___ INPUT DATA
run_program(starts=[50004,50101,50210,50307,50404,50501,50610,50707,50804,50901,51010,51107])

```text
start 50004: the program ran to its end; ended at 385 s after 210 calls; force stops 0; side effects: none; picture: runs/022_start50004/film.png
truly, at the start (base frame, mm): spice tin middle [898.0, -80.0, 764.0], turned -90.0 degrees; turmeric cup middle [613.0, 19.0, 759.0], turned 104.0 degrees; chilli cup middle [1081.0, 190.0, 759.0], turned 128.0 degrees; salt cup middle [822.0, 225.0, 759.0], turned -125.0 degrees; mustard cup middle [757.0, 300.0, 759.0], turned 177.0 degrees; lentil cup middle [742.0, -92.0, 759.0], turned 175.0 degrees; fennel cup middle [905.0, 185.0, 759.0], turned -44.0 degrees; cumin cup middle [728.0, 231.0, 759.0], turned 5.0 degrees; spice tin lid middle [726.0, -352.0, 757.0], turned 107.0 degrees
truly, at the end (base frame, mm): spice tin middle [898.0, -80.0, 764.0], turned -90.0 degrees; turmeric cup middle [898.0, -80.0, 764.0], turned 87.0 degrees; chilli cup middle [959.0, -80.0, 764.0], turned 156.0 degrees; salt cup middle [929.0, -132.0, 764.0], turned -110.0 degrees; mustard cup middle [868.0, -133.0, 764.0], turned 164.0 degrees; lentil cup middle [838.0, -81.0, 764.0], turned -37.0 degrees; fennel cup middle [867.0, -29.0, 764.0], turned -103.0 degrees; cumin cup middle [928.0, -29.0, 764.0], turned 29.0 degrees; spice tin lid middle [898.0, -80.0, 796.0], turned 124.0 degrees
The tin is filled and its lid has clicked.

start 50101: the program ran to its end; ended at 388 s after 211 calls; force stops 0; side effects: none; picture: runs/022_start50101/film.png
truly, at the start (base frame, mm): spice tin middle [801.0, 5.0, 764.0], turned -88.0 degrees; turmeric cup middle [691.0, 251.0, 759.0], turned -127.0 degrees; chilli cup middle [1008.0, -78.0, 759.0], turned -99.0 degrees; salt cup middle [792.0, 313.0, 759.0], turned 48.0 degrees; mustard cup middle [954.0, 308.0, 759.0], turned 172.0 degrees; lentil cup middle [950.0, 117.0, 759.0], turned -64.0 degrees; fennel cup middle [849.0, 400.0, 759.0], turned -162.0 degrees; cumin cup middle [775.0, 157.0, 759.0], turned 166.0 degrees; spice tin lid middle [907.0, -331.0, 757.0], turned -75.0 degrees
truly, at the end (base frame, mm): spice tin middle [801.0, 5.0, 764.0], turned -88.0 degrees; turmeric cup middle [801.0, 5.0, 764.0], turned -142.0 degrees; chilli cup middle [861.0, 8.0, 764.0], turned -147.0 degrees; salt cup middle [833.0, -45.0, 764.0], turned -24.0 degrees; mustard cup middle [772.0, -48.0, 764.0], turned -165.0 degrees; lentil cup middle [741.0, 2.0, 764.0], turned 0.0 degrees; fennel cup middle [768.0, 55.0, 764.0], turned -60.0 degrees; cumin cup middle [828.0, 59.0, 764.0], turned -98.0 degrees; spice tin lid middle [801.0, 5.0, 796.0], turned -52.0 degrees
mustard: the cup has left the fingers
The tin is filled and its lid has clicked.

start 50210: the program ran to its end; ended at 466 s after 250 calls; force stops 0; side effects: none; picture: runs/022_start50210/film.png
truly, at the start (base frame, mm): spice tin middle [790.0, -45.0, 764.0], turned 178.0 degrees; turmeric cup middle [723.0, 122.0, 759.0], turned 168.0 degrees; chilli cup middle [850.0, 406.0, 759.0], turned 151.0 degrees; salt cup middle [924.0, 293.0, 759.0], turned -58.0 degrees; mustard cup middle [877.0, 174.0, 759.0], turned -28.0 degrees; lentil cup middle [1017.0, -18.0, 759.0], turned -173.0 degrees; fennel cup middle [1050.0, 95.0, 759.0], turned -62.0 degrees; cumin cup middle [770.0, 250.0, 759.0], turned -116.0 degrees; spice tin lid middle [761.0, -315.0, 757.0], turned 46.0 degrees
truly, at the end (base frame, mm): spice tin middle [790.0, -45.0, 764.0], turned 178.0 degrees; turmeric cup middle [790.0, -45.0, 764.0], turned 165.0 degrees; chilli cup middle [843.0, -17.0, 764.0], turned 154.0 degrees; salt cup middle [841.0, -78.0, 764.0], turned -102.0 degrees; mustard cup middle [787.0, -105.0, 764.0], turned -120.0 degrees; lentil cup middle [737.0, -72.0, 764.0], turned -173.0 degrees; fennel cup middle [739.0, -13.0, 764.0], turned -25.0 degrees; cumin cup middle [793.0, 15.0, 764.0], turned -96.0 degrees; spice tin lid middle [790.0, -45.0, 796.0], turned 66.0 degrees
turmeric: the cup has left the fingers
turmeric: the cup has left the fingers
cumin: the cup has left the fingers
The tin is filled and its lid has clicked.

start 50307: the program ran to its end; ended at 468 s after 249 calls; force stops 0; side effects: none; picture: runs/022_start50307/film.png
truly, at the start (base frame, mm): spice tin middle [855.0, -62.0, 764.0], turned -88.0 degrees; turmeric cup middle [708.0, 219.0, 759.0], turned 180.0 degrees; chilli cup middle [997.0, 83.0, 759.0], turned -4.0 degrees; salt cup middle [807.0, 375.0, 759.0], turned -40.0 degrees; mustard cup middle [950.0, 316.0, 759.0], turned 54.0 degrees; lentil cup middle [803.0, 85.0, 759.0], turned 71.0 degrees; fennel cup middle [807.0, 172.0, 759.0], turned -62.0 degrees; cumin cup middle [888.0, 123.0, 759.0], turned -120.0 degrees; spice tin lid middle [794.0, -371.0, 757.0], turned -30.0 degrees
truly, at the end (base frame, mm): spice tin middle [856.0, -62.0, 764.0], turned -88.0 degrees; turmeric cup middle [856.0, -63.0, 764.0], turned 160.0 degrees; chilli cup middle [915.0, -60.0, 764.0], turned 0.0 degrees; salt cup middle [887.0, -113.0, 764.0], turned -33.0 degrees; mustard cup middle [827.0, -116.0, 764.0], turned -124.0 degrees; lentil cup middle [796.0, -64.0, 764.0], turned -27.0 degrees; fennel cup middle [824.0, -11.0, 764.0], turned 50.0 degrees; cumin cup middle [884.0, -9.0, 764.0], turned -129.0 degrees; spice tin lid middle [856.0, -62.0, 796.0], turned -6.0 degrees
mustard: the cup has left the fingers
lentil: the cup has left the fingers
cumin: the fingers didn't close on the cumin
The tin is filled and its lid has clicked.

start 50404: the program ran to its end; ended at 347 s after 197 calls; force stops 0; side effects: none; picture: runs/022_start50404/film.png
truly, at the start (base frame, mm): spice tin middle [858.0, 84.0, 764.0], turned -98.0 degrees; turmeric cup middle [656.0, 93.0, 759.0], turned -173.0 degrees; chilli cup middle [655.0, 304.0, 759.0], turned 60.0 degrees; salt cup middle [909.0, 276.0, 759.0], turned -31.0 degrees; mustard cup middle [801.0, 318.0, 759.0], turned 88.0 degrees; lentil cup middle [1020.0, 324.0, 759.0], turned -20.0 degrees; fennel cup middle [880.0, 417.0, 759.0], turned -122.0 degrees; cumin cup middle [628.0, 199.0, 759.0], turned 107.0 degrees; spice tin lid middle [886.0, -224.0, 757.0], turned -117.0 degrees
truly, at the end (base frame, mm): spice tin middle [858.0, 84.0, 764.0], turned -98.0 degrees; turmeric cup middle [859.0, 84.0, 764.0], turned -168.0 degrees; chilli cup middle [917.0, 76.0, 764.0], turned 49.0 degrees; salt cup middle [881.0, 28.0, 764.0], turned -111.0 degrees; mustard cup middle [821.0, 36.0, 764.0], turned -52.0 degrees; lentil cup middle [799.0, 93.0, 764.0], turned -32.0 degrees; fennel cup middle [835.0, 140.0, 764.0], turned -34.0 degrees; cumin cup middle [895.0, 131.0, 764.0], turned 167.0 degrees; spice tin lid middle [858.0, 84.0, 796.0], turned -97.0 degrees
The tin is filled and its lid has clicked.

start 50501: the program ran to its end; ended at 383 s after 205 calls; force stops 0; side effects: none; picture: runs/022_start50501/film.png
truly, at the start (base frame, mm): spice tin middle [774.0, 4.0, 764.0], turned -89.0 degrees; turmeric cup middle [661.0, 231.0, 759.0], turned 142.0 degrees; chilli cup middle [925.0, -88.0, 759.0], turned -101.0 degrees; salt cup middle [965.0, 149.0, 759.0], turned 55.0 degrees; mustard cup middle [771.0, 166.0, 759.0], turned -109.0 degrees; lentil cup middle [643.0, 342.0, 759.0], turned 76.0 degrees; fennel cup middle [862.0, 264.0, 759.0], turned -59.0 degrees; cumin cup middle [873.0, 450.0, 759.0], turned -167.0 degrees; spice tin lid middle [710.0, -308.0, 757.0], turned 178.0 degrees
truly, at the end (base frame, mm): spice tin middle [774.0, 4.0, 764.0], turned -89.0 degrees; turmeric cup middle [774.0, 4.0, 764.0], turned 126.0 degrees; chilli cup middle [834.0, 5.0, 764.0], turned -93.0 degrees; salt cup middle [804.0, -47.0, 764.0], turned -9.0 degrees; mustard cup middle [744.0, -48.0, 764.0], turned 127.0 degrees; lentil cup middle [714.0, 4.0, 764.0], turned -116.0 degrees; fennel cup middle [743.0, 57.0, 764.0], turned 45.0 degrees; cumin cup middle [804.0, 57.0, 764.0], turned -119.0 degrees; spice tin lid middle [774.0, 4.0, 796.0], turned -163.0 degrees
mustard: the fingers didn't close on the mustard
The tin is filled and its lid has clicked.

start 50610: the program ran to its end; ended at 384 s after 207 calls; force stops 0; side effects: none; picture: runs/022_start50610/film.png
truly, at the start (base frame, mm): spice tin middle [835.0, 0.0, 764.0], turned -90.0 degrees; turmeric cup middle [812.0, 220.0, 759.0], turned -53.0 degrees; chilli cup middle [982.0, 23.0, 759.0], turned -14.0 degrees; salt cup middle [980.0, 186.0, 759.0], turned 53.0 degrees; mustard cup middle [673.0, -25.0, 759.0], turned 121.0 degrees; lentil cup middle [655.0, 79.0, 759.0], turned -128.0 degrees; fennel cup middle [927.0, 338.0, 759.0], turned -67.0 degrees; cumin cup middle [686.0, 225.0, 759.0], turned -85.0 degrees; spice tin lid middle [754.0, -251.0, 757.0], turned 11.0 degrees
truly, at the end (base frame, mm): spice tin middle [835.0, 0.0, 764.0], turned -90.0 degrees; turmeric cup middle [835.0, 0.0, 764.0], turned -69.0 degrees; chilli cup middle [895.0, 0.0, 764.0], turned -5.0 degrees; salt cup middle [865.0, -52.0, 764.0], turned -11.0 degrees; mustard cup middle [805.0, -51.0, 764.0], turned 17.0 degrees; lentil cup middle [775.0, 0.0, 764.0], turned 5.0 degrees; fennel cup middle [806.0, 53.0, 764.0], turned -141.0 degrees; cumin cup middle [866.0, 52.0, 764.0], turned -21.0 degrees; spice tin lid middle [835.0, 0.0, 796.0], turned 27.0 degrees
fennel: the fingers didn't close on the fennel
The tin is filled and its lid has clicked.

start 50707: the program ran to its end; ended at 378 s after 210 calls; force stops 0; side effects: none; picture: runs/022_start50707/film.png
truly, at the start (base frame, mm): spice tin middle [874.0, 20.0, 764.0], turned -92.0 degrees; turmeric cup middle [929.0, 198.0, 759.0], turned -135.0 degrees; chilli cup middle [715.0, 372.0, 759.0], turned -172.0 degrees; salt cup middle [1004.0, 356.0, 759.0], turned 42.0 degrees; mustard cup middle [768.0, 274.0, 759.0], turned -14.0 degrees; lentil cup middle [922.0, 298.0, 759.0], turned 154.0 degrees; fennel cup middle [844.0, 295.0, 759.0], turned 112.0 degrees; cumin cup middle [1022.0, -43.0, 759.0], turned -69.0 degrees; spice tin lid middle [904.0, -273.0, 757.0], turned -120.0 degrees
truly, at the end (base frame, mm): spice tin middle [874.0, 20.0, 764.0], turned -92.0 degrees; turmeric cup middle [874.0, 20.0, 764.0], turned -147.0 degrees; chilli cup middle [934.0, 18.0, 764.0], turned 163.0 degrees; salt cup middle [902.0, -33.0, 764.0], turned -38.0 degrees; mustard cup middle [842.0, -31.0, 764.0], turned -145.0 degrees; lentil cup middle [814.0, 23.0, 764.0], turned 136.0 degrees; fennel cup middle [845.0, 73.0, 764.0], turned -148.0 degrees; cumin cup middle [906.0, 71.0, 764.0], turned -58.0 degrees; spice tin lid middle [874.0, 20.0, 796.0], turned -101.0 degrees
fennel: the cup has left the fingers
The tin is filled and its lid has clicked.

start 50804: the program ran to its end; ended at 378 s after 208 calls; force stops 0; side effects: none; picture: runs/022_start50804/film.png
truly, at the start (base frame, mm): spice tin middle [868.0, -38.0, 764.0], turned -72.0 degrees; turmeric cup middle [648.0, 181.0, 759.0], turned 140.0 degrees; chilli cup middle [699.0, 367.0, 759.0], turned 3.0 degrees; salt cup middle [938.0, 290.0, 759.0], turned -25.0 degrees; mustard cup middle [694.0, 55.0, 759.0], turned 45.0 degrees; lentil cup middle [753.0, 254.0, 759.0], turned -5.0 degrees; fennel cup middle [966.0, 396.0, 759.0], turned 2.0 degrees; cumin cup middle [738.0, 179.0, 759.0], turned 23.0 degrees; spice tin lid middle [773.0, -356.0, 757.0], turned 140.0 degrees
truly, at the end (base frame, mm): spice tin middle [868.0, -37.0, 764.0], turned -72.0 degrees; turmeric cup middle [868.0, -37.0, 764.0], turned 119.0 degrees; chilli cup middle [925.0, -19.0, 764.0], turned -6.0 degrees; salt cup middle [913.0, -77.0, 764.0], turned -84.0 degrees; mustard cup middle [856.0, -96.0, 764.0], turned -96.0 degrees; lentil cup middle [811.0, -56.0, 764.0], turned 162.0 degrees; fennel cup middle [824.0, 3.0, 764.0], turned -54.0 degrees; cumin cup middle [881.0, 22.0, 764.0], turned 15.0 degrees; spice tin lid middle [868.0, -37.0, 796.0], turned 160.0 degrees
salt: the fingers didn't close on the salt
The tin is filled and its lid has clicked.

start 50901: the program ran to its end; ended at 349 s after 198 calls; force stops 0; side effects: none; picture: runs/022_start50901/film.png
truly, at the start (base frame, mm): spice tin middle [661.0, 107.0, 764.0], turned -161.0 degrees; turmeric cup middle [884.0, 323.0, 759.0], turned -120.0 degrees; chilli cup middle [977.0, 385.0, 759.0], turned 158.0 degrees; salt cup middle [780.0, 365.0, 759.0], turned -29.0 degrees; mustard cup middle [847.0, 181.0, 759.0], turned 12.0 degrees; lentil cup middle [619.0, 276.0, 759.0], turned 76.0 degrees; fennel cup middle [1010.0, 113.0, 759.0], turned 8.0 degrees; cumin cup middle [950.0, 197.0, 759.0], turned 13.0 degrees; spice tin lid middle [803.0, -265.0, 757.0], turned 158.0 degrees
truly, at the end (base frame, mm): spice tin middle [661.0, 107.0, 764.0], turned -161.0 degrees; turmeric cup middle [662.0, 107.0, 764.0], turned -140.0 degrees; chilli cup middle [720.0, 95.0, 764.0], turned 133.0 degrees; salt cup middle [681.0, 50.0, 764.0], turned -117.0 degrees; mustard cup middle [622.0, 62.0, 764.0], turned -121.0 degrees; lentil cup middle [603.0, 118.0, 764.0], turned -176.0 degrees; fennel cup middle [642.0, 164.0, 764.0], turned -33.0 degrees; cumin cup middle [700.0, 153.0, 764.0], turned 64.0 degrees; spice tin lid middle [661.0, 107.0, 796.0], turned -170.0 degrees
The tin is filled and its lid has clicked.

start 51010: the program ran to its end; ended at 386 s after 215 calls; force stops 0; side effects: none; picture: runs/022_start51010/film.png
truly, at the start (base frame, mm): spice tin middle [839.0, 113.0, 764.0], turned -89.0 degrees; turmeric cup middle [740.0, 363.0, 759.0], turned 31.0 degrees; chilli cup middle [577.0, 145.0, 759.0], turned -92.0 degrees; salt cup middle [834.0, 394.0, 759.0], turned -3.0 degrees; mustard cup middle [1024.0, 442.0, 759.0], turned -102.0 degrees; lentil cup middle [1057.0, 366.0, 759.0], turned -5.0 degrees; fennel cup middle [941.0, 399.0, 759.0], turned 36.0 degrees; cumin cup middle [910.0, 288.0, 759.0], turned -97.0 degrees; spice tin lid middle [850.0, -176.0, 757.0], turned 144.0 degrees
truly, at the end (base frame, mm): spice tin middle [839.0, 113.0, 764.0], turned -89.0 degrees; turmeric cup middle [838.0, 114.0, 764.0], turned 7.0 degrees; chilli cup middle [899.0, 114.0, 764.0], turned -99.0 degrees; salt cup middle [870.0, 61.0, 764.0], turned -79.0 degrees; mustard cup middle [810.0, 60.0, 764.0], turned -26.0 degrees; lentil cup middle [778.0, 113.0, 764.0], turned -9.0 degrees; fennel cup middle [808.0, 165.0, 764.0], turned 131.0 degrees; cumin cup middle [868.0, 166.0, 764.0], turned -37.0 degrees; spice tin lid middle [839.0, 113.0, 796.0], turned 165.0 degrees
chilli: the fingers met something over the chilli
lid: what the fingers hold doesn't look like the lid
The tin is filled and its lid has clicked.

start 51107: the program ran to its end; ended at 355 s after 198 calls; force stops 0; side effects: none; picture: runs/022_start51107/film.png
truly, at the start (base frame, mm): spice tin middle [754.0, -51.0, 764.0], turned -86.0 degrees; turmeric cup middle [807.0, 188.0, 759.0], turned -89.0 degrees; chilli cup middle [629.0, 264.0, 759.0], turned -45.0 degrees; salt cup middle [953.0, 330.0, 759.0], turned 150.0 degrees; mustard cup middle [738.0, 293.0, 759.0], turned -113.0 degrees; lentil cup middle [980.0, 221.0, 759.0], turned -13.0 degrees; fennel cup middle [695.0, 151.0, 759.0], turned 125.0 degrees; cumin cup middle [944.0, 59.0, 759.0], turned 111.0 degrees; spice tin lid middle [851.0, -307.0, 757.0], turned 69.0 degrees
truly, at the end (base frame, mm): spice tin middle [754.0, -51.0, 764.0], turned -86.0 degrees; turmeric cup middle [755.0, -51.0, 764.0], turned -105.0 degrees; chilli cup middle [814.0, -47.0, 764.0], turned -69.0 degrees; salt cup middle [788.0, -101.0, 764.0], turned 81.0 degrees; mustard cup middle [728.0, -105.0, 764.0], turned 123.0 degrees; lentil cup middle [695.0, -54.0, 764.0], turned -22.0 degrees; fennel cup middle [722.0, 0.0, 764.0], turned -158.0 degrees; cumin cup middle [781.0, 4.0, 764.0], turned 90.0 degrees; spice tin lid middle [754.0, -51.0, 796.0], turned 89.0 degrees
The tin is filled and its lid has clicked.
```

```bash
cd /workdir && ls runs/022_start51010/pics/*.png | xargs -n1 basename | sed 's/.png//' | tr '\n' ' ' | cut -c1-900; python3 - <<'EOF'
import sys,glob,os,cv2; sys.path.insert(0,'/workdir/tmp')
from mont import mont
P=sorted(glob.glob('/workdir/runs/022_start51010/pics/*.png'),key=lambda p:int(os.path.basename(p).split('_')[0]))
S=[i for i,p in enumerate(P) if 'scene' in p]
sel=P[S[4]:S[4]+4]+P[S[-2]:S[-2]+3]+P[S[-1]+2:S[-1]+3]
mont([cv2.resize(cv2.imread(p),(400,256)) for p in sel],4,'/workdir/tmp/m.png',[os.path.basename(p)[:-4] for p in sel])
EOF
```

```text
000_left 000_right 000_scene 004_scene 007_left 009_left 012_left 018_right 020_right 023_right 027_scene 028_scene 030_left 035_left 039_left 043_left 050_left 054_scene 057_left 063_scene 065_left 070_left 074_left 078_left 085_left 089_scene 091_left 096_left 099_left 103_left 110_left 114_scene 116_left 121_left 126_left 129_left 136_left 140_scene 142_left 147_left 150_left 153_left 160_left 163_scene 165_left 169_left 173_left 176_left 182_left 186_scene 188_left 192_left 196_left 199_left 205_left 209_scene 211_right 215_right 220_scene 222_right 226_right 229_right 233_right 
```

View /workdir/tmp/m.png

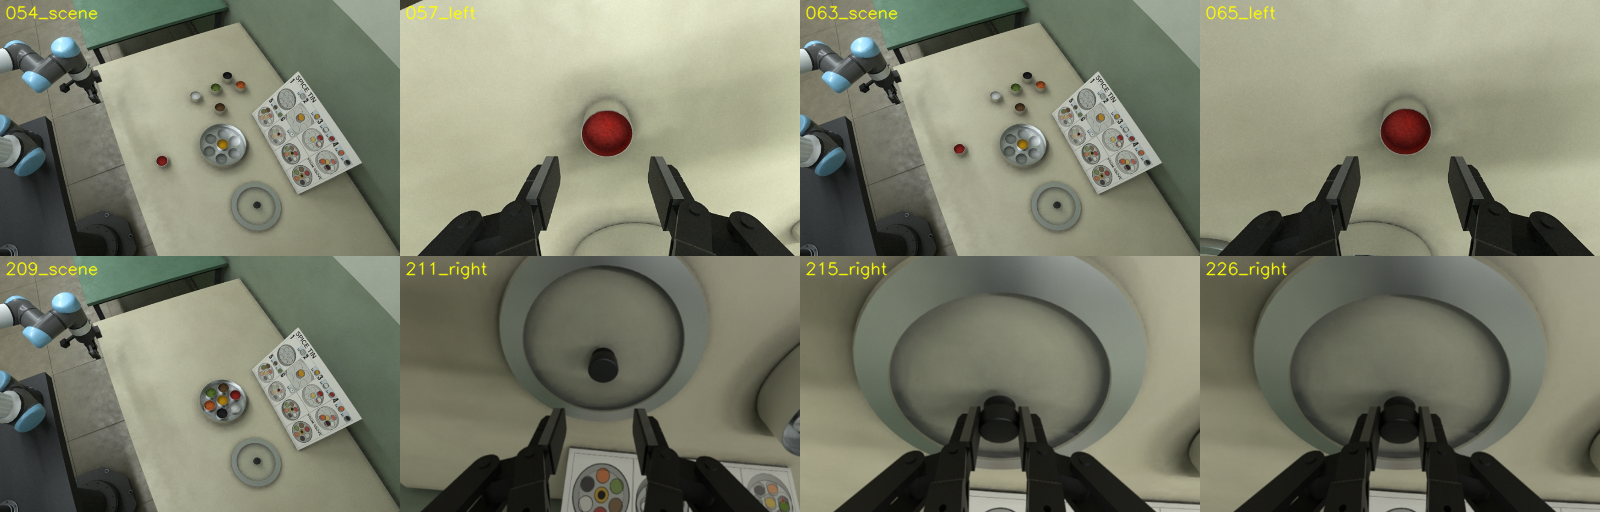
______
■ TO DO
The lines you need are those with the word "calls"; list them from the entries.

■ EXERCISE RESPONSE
start 50004: the program ran to its end; ended at 385 s after 210 calls; force stops 0; side effects: none; picture: runs/022_start50004/film.png
start 50101: the program ran to its end; ended at 388 s after 211 calls; force stops 0; side effects: none; picture: runs/022_start50101/film.png
start 50210: the program ran to its end; ended at 466 s after 250 calls; force stops 0; side effects: none; picture: runs/022_start50210/film.png
start 50307: the program ran to its end; ended at 468 s after 249 calls; force stops 0; side effects: none; picture: runs/022_start50307/film.png
start 50404: the program ran to its end; ended at 347 s after 197 calls; force stops 0; side effects: none; picture: runs/022_start50404/film.png
start 50501: the program ran to its end; ended at 383 s after 205 calls; force stops 0; side effects: none; picture: runs/022_start50501/film.png
start 50610: the program ran to its end; ended at 384 s after 207 calls; force stops 0; side effects: none; picture: runs/022_start50610/film.png
start 50707: the program ran to its end; ended at 378 s after 210 calls; force stops 0; side effects: none; picture: runs/022_start50707/film.png
start 50804: the program ran to its end; ended at 378 s after 208 calls; force stops 0; side effects: none; picture: runs/022_start50804/film.png
start 50901: the program ran to its end; ended at 349 s after 198 calls; force stops 0; side effects: none; picture: runs/022_start50901/film.png
start 51010: the program ran to its end; ended at 386 s after 215 calls; force stops 0; side effects: none; picture: runs/022_start51010/film.png
start 51107: the program ran to its end; ended at 355 s after 198 calls; force stops 0; side effects: none; picture: runs/022_start51107/film.png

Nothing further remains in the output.